The IMF warns that the momentum behind the global recovery has faded. It rightly notes current supply chain disruptions underline the need for central banks to be “very, very vigilant” over spiralling inflation expectations getting out of hand. But it identifies the fundamental problem as “the continued grip of the pandemic on global society”. Not only is this holding back the recovery in international services trade such as tourism, and contact-heavy activities such as hospitality; it is also contributing to the supply chain troubles as coronavirus outbreaks have led to factory shutdowns. Global co-operation to immunise the developing world, then, is not only a humanitarian good but in rich countries’ self-interest.

However, only about a fifth of the 850m doses pledged by G7 countries to Covax in June had been delivered by September. It is understandable that governments were reluctant to give away scarce vaccines earlier this year when rich countries themselves were bitterly divided over exporting them to one another. But given the success of rollouts to date, it is now largely vaccine hesitancy rather than supply issues that is holding back take-up among those still unjabbed in rich countries. Now that economies are reopening, export controls should also be eased on medical equipment.

The pace of vaccinations is one of the biggest influences on the IMF’s estimates of “medium term scarring” from the pandemic. While, in aggregate, rich economies are expected to be 0.9 per cent bigger than before the pandemic by 2024, poorer countries, excluding China, are expected still to be 5.5 per cent smaller — undoing much of the poverty reduction over the past decade. The US, thanks to extraordinary stimulus efforts, is expected to have “negative scarring” as Covid-19 accelerated efforts to renew infrastructure, as well as the green transition.

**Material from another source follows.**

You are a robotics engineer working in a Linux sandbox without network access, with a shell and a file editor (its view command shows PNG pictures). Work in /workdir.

Vaccine manufacturers, too, have a duty to do more to increase access to their products and lower the cost. While Moderna and BioNTech, which produces a vaccine with Pfizer, have both pledged to move production to Africa, details are still scant and it will take time for such production to come online. As the IMF points out, the longer the pandemic continues, the less able countries will be to keep on spending to offset the continued economic harm. Rich countries got a head start in the race to vaccinate; now, in everybody’s interest, they must redouble their efforts to help others catch up.